Manuel Acedo, jubilado apacible y viudo resignado, recibe un terrible diagnóstico que lo conducirá a las puertas del Más Allá («¿Qué hacer cuando te anuncian que el trágico destino que a todos nos espera tú lo tienes a plazo fijo y escalofriantemente breve?»). Lejos de desesperarse, decide reflexionar a través de la escritura y empieza pidiéndole cuentas a un dios en el que nunca ha creído, para despacharlo rápidamente y ponerse a explorar aspectos semiolvidados de su vida que lo llevan a territorios ignorados, como los motivos de la huida de su padre, las conexiones de este con el mundo del contrabando, o el recuerdo de un efímero affaire amoroso de juventud nunca olvidado del todo pese a su incuestionable amor por su mujer Etelvina, recién desaparecida.
Y, precisamente, será su mujer la protagonista de la parte más importante del relato cuando Manuel Acedo descubra accidentalmente unos legajos que ella guardaba en una carpeta, bajo el epígrafe
Amor verdadero, y que le ayudará a ordenar y descifrar su sobrina Pilar, su única conexión con el exterior. La dolorosa indagación sobre el posible engaño de su adorada Etelvina se convertirá en una obsesión para el antiguo protésico dental, un hombre de sencillas certezas puestas en tela de juicio al final de sus días.

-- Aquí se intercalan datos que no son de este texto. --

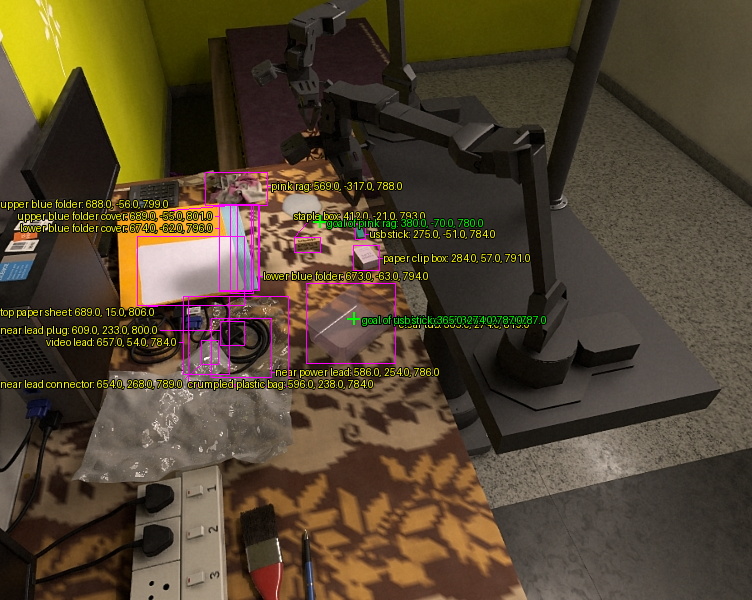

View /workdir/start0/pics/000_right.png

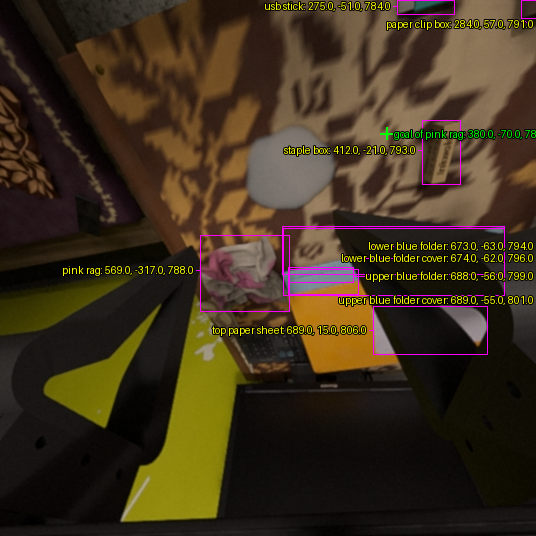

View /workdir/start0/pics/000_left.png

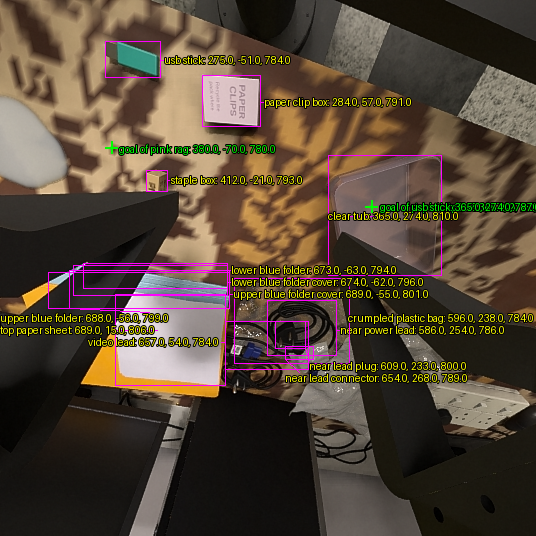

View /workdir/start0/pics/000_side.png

Con la habilidad del que «sabe mirar» más allá de la apariencia, Pedro J. Bosch ha construido una historia de historias, un tapiz/
patchwork en el que unos y otros interpretan distintos papeles: personaje, narrador, autor, editor..., con el fin último de que la escritura («novelar es crear vidas alternativas, sobrevivir») nos ayude a salvarnos del silencio, del dejar de ser, de decir...
Me parece tierno y humanísimo que un moribundo desee, y preferible a que chapotee en su ominoso e inexorable destino (al fin y al cabo, solo relativamente más inmediato que el nuestro) o a que se rinda a un rezo compulsivo, a un imposible diálogo con un ser sobrenatural que nadie ha visto y del que no hay prueba alguna de que exista más allá del interior de nuestros cerebros. Aunque parezca increíble, Etelvina y yo nunca llegamos a hablar de Dios, y eso a pesar de que ambos nos conocimos en misa cuando no teníamos más de doce años. Ni siquiera sé si en el fondo creía, era muy reservada en esos asuntos. Sí, despotricaba como yo de curas, monjas, arzobispos y papas, pero, sin embargo, no recuerdo haberle oído nunca afirmar que no esperase nada tras la muerte. ¿Y si en el fondo esperaba? Debí haberle organizado unos funerales religiosos por si acaso. Pero no lo hice, di por hecho que ella no lo hubiera querido. ¿Y si por mi culpa tiene problemas de ingreso en el resort de allá arriba?